- Historical marker in Vincennes, Indiana
- Born: 17 June 1700 Montreal, New France
- Died: 25 March 1736 (aged 35)
- Parent(s): Jean-Baptiste Bissot, Sieur de Vincennes Marguerite Forestier

= François-Marie Bissot, Sieur de Vincennes =

French officer and explorer (1700–1736)

François-Marie Bissot, Sieur de Vincennes (17 June 1700 – 25 March 1736) was an explorer and soldier from New France who established several forts in what is now the U.S. state of Indiana, including Fort Vincennes.

François-Marie Bissot was born in Montreal to Jean-Baptiste Bissot, Sieur de Vincennes and Marguerite Forestier on 17 June 1700. He was named François Margane after his godfather and uncle. In 1717, he joined his father at Kekionga, a village of the Miami People near present-day Fort Wayne, Indiana in northeastern Indiana. His father was in charge of promoting loyalty to the French among the Miami. By 1718 Vincennes was working among the Ouiatenon Miamis on the upper Ouabache River. When his father died in 1719, François seemed to be the natural replacement.

In May 1722, Vincennes was commissioned an ensign and took control of Fort Ouiatenon near present-day Lafayette, Indiana. He was promoted to the rank of Lieutenant in 1730 and made commandant in what is now southern Indiana. The area became increasingly important to New France in keeping their connection to Louisiana open and keeping British traders out. Vincennes was central to this endeavor and also became increasingly attached to the Louisiana contingent. He was commissioned to build a trading post on the Wabash River and established Fort Vincennes where the modern city of Vincennes, Indiana, is located. Despite pleas by the governor of Louisiana to increase funding for Vincennes's project, the directors of the Company of the Indies, which controlled the territory at the time, were not responsive. Still, Vincennes convinced local Piankeshaw to establish a village at the post. In 1732, after the company returned Louisiana to the direct control of the king, funding and support for Vincennes's outpost increased.

In 1733, he married the daughter of Philippe Longpré of Kaskaskia. They had two daughters, Marie Therese and Catherine, the first children of his new village.

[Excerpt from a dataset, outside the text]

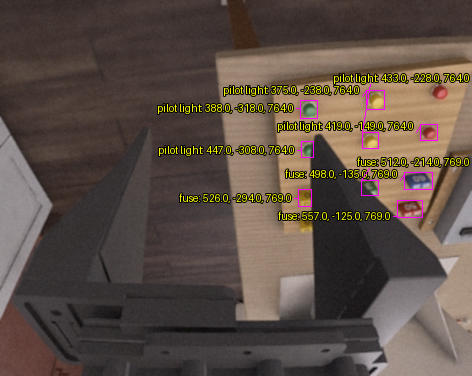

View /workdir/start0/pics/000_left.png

On 25 March 1736, Vincennes was burnt by the Chickasaw Indians, along with other captive French at the village of Ogoula Tchetoka, near the present site of Fulton, Mississippi, although the historical marker in Vincennes (pictured in this article) gives the location as Fulton, Tennessee. They were captured as the result of ill-advised raids in coordination with Pierre D'Artaguiette. The raids are now known as the Chickasaw Campaign of 1736 of the Chickasaw Wars.